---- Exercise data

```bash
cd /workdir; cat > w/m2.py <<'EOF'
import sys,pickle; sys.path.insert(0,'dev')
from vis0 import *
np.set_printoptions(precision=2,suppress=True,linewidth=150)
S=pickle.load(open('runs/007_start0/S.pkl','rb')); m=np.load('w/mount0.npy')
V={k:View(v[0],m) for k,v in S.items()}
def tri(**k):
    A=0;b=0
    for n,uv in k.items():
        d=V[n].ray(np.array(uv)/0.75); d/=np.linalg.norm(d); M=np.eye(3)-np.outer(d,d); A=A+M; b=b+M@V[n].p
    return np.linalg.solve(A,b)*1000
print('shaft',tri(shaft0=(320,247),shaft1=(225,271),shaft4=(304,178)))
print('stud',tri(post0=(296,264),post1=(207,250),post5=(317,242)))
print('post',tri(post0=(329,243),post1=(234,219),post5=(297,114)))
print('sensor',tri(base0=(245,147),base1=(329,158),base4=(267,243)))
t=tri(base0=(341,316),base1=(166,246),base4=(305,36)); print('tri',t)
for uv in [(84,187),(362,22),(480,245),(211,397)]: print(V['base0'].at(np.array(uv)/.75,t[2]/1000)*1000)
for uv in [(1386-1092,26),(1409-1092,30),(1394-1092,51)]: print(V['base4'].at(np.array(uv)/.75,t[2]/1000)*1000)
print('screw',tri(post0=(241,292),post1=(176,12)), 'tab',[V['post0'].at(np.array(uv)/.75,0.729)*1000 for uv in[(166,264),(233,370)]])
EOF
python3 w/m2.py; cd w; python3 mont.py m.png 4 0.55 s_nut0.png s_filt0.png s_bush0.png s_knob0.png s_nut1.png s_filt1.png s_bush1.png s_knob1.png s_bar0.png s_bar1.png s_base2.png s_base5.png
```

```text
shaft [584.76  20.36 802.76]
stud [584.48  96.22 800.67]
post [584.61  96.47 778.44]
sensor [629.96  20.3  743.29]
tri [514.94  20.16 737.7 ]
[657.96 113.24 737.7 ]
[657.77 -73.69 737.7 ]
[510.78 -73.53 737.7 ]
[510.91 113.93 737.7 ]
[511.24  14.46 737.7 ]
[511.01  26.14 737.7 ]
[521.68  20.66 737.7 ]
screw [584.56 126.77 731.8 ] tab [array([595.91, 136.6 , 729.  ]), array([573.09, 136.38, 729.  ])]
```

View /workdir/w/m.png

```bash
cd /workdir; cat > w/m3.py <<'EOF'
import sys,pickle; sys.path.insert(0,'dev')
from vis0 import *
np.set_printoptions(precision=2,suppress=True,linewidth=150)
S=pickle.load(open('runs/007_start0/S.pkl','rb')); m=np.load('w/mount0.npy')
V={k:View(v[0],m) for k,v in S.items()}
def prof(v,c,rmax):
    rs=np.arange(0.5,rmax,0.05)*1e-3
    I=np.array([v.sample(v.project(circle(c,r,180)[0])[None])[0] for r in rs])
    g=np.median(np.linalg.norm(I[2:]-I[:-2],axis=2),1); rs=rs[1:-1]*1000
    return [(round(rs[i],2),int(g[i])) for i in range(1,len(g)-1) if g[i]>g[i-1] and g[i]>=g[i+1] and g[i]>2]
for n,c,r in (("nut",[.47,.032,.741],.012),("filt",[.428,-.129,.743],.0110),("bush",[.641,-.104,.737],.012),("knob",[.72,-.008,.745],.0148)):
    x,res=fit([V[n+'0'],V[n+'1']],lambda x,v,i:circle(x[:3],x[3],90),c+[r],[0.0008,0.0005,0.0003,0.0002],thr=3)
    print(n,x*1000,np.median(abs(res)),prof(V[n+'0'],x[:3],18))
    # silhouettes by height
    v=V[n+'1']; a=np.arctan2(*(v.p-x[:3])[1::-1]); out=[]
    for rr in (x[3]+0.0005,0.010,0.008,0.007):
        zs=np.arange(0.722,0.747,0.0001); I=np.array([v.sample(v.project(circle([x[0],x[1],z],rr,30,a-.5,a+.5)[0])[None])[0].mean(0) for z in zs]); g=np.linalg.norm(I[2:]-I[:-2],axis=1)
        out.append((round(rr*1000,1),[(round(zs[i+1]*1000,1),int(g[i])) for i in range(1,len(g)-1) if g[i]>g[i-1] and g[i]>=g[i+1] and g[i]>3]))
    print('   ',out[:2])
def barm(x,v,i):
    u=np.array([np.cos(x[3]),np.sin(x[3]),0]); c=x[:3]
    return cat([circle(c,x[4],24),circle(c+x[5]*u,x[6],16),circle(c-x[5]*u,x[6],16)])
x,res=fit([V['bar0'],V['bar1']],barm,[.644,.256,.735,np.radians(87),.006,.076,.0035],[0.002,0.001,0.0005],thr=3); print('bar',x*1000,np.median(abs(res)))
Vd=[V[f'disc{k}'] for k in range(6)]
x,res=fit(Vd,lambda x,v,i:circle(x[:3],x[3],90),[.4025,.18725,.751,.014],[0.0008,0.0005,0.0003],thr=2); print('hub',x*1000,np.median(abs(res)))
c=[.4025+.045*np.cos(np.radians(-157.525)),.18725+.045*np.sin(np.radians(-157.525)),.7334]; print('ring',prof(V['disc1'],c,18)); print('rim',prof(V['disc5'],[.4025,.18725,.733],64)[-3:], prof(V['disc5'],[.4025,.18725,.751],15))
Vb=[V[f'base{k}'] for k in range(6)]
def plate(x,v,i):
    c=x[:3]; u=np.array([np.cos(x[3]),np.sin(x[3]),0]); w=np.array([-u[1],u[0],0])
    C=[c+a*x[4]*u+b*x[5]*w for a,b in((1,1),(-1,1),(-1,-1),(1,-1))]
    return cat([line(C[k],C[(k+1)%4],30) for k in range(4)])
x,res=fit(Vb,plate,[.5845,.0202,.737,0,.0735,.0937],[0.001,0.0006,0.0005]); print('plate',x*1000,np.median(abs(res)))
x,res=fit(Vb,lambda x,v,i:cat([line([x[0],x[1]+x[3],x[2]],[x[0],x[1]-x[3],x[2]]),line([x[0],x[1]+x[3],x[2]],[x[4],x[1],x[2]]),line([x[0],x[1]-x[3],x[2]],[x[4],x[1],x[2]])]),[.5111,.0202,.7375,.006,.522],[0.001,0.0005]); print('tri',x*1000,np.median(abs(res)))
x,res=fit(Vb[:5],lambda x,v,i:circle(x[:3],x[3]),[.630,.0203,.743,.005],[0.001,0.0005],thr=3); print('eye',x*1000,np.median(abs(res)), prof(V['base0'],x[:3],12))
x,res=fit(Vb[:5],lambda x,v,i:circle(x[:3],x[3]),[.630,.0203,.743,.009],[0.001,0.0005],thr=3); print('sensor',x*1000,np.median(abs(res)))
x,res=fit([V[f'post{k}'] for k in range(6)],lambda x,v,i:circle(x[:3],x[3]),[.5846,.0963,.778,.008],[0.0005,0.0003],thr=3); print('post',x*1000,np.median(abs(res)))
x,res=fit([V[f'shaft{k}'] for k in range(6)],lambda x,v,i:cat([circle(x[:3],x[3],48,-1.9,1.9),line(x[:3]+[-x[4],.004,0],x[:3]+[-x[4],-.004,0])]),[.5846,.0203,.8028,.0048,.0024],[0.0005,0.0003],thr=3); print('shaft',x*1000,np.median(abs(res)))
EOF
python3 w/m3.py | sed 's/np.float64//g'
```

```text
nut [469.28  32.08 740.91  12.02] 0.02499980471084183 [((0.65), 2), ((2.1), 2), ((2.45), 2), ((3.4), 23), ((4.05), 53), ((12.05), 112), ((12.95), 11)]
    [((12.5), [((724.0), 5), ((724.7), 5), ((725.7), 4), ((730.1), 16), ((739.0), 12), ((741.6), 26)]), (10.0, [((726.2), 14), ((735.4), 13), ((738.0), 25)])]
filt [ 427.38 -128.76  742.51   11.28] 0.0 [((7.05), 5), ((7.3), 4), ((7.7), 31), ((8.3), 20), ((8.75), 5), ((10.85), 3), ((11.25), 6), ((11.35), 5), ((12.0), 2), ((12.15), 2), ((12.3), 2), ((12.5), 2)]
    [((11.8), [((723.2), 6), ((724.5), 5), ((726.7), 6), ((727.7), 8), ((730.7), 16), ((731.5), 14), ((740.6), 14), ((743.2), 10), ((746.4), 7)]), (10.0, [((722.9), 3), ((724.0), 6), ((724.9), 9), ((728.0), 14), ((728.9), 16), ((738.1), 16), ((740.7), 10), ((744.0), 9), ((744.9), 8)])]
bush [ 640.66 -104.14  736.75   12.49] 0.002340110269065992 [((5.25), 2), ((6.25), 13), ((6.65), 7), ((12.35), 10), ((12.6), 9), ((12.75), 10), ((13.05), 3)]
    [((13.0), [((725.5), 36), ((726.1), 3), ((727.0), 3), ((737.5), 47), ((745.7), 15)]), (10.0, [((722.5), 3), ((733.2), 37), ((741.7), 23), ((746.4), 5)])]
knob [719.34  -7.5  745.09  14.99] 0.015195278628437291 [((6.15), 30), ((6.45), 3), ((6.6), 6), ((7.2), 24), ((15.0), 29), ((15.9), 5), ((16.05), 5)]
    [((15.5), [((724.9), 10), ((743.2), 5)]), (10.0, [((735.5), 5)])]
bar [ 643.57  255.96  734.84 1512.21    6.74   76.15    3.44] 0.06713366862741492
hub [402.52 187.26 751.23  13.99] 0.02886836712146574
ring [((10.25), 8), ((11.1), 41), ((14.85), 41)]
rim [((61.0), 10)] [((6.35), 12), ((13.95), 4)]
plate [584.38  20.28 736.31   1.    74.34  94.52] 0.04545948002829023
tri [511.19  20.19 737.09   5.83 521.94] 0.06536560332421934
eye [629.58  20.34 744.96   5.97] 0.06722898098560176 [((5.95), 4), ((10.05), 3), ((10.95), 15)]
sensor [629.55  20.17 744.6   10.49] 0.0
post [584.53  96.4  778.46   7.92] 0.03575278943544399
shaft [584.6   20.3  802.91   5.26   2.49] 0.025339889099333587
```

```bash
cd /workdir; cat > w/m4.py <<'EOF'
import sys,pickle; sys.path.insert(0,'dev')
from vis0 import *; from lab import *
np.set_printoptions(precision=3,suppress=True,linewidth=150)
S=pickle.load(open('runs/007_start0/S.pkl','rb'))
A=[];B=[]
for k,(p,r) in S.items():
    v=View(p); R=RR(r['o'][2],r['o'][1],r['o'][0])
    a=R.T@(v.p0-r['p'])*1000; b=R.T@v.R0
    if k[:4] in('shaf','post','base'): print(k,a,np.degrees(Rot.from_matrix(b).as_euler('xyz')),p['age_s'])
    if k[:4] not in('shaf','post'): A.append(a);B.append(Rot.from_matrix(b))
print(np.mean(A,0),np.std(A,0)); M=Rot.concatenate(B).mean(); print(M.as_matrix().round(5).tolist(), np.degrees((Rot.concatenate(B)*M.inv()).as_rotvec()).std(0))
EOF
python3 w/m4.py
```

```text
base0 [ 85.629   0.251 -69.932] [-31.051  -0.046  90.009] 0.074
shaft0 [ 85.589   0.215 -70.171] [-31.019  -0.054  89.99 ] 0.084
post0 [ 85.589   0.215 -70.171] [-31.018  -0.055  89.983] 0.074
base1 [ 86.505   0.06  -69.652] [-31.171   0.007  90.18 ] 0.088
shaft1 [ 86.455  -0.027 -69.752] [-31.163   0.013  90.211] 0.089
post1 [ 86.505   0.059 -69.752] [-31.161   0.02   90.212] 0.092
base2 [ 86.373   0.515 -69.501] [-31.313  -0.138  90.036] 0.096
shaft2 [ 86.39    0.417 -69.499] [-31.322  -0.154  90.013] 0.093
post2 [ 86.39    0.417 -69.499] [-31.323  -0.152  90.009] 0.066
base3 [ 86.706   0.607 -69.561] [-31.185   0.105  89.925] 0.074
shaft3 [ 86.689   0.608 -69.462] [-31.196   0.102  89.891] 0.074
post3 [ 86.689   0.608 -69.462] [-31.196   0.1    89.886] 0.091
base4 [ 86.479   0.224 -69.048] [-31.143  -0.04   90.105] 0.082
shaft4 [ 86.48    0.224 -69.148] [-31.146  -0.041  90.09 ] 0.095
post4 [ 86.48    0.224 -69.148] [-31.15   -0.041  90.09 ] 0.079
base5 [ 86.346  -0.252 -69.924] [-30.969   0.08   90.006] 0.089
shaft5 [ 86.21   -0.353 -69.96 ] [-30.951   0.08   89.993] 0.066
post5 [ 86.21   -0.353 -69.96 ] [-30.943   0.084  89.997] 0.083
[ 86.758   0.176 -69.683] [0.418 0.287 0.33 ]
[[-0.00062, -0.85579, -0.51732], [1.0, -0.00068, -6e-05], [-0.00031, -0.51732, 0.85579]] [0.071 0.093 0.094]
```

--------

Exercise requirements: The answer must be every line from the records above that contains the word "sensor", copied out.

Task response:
print('sensor',tri(base0=(245,147),base1=(329,158),base4=(267,243)))
sensor [629.96  20.3  743.29]
x,res=fit(Vb[:5],lambda x,v,i:circle(x[:3],x[3]),[.630,.0203,.743,.009],[0.001,0.0005],thr=3); print('sensor',x*1000,np.median(abs(res)))
sensor [629.55  20.17 744.6   10.49] 0.0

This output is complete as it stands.